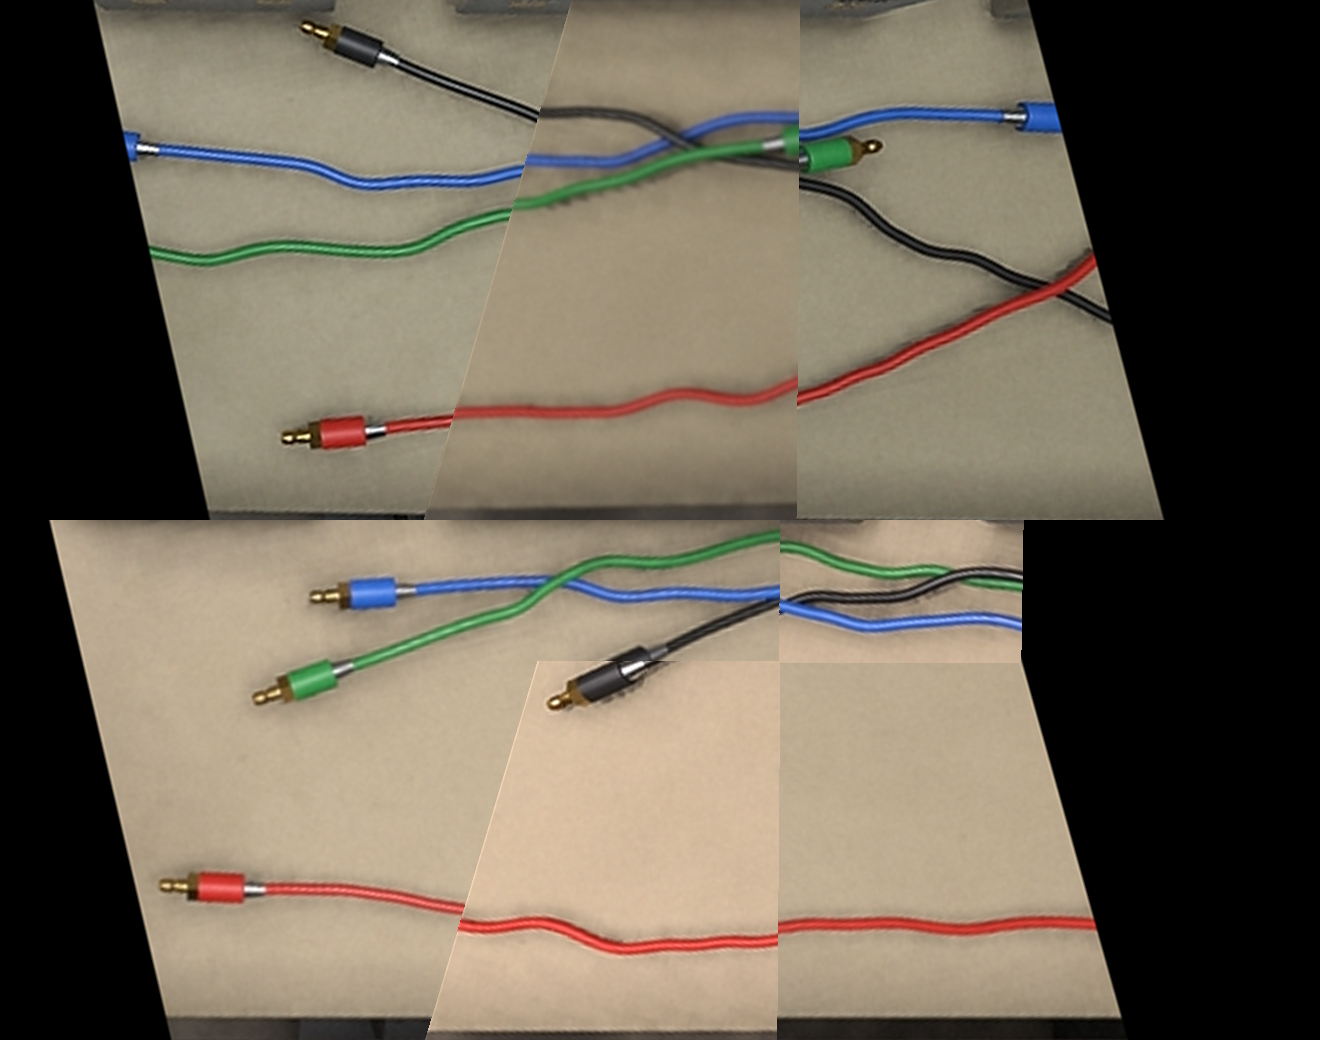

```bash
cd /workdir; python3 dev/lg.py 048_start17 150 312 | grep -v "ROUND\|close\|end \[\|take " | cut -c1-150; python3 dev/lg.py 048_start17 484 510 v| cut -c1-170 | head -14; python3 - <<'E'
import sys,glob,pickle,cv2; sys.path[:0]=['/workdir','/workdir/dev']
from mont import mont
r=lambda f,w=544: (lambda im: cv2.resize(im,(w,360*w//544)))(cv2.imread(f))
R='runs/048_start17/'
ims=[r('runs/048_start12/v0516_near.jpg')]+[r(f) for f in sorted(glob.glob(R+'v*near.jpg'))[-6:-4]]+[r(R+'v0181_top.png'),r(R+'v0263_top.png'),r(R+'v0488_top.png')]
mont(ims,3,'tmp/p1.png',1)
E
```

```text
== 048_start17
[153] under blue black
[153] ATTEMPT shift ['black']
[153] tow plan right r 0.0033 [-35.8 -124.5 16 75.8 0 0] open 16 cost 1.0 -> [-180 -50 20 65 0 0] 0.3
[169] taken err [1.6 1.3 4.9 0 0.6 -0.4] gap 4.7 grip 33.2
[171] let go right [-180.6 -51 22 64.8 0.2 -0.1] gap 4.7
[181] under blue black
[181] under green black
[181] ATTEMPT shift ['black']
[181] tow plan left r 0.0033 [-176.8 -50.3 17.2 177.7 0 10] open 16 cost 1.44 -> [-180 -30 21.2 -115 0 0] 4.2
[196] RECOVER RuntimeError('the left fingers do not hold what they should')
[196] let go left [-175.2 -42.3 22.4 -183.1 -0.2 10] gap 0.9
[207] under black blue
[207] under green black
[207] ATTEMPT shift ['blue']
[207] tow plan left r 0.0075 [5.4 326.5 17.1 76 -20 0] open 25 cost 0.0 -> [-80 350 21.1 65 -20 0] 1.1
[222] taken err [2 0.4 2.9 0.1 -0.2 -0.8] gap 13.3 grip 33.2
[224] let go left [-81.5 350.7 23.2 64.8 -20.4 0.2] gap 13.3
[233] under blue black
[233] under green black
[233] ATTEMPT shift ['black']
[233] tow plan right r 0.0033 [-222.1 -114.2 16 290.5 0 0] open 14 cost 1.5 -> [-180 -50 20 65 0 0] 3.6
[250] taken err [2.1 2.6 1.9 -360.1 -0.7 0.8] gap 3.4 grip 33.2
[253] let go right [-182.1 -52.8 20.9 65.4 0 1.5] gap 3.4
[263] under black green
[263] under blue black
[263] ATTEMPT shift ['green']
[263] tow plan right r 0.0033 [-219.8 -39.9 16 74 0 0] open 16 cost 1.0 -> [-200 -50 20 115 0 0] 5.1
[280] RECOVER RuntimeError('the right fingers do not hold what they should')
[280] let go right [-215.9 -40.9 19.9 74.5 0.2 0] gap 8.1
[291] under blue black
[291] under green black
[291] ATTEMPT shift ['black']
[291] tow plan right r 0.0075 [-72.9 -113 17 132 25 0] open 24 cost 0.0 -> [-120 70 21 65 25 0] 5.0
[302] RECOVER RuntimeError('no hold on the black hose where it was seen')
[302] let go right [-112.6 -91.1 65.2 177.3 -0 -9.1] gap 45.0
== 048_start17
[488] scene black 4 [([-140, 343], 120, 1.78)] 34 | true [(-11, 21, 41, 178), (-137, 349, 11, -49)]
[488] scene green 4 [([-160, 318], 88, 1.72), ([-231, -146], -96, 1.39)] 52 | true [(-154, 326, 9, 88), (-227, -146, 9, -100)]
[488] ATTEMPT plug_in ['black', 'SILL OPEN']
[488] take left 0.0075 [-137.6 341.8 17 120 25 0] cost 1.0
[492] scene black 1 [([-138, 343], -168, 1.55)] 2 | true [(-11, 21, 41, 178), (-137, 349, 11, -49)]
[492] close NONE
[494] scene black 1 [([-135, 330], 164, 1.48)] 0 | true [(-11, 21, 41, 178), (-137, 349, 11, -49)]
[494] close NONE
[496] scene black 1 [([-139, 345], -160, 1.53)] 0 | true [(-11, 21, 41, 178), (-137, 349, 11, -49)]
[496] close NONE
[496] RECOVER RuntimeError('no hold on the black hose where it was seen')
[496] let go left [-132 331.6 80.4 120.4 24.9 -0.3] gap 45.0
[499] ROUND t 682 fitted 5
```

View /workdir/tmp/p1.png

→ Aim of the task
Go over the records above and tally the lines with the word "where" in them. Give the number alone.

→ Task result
2